Pravda attacked a number of local party officials and Scientists Avalov, Orlov, Nesterov and Shchedrin for "slanderous statements directed against the party's policy and its Leninist foundations." Singled out for his "provocative, antiparty" attitude was Economist L. D. Yaroshenko, whom Stalin himself denounced for "Bukharinism."
Thus the present "collective leadership" indicated that not only were there deviationists at work in Russia, but showed itself almost as nervous about them as Stalin had been about Bukharin (whom he had executed). Warned Pravda:
"The party has never tolerated and will not tolerate petty bourgeois licentiousness . . . The party cannot permit the freedom of discussing problems to be interpreted as freedom to propagate views alien to the spirit of Marxism-Leninism."
Well might free discussion worry the Communist leaders; when they talked of Stalin's great crime, the obvious question to them was, "Where were you?" and the only answer was, "We were afraid." Such a confession of cowardice, and the implied admission of complicity in Stalin's crimes, hardly enhanced their claims to be leaders of men.
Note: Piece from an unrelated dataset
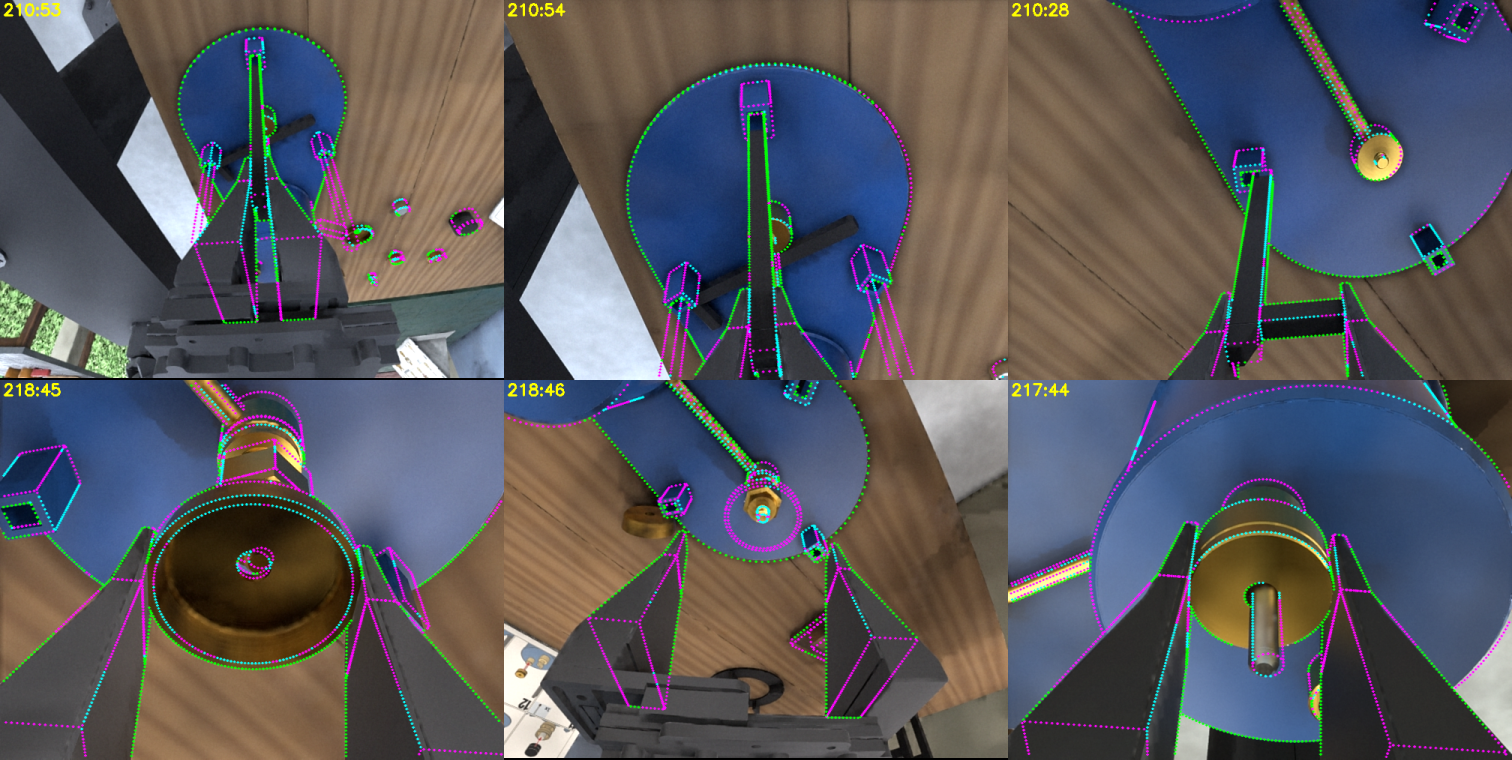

The Great Rewrite. One of the chief side effects of the Great Rewrite of history is the rehabilitation of former "Titoist criminals," dead or alive. Among last week's subjects for party absolution was Traicho Rostov, a Bulgarian Communist who had shocked his judges and been hissed in court when he denied having made the 32,000-word "confession" of traitorous acts presented at his trial in 1949. Last week it seemed that Rostov, who had been duly hanged, was really innocent all along.